09/05/04 16:57:28
岩田規久男
資産価格が暴落し、それも借入金が裏付けだから、典型的なデットデフレに陥っている。
そういうときは当然、財政出動とともに金融政策がもう一つの柱になる。
特に日本では昭和恐慌を大きな金融緩和によって乗り切ったという歴史的事実がある。
そのときは財政支出を賄うため国債を発行したが、その国債を日銀がすべて引き受けた。
それが高橋(是清)財政だった。
日銀は普通、銀行から国債を買い、銀行の日銀当座預金が増える。
そのままにすると過剰準備を銀行は持っているだけで、
非銀行部門という民間におカネが流れず市中のおカネは増えない。
民間銀行が足りなくなった国債を市中の非銀行部門から買って、やっとおカネが出ていく。

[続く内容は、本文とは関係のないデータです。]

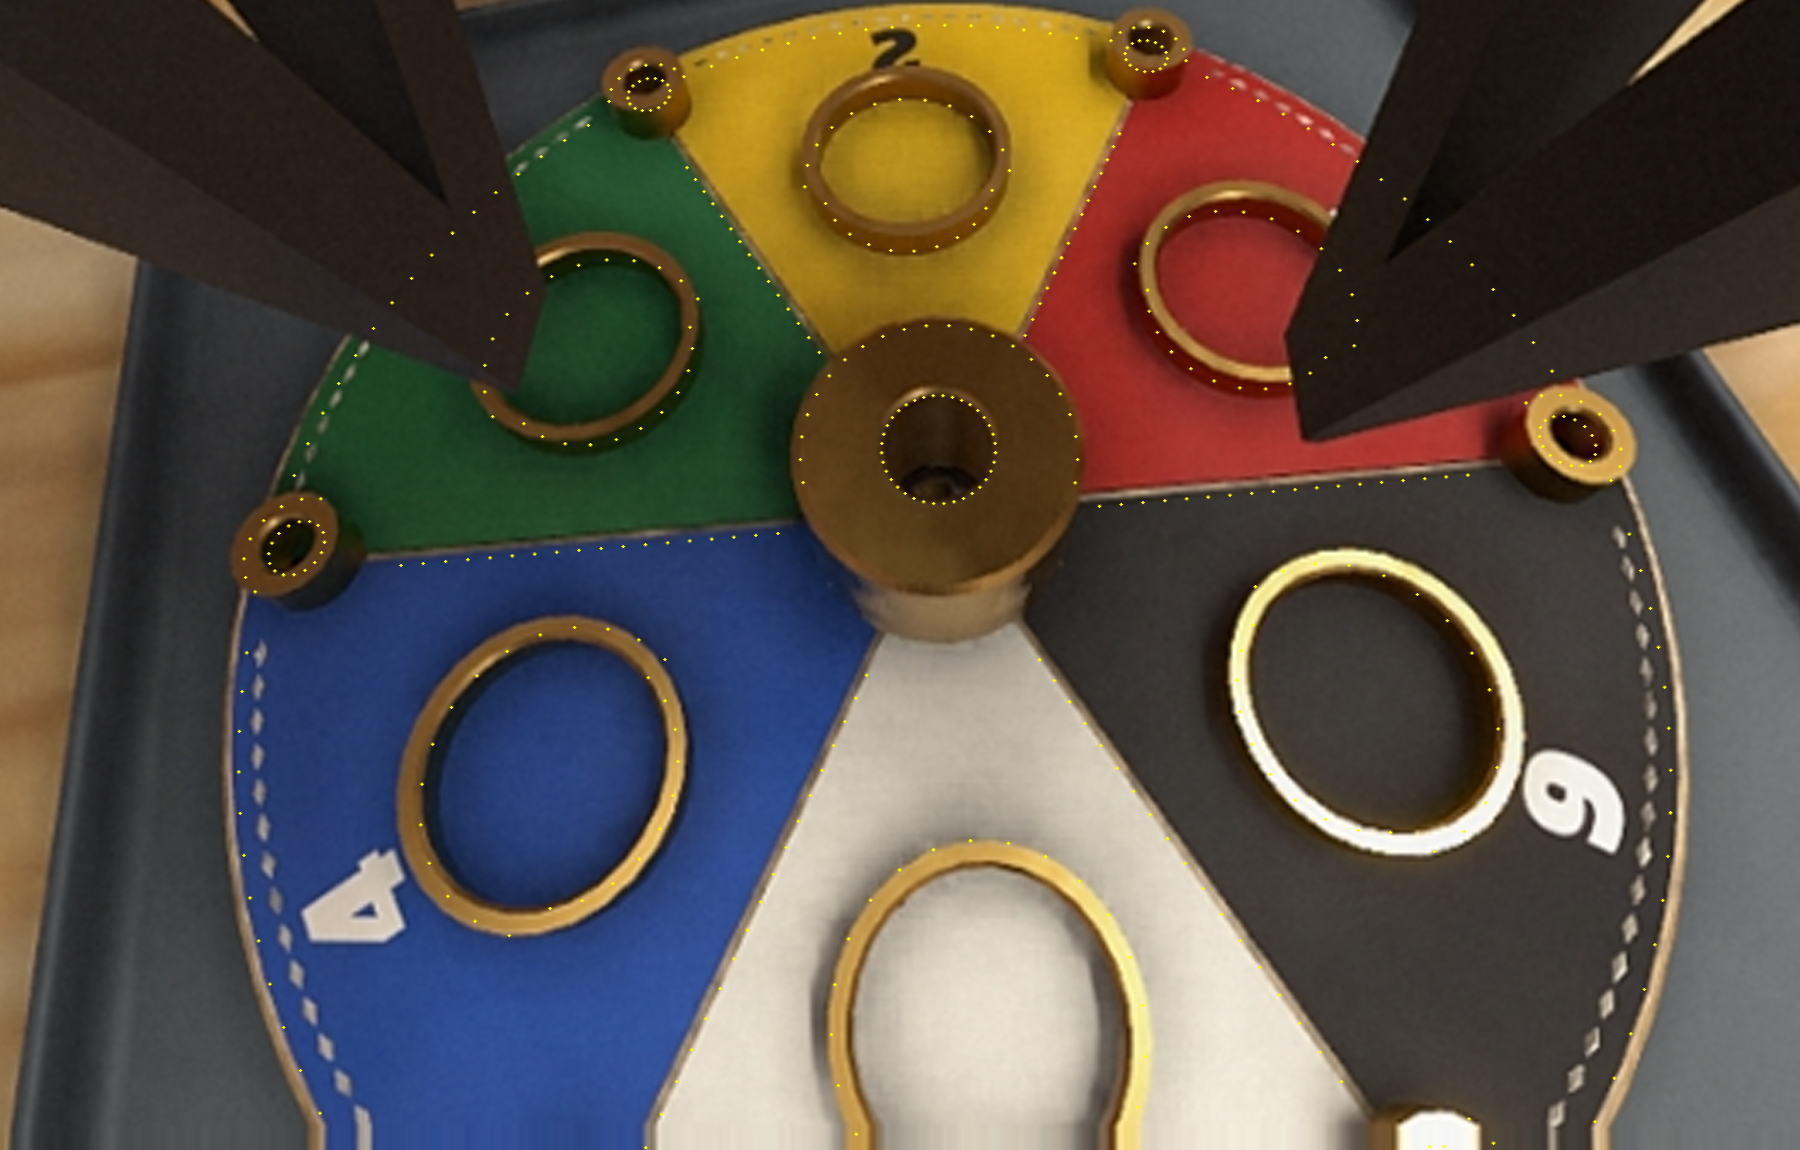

この仕組みだと、日銀はおカネを増やすためには相当の買いオペをしないとならない。
実際、「平成の停滞」のときに量的緩和がこの方法で行われたが、国債の買い方が少なく、
日銀当座預金残高は30兆円ぐらい増えたものの民間の国債を買うところまでにはいかなかった。
そのため、おカネは4年で11%しか増えていない。
だから日銀当座預金残高ではなく、おカネがどれだけ出ているかを目標にしないといけない。
高橋財政の場合は、国債が民間に出ていかなくて日銀が買っておカネが政府預金となり、それを基に財政支出した。
銀行にではなく非銀行部門に直接おカネが出て、効果は早い。
現在の経済状況がここまでくると、同様に日銀の直接引き受けにしたらいいのではないか。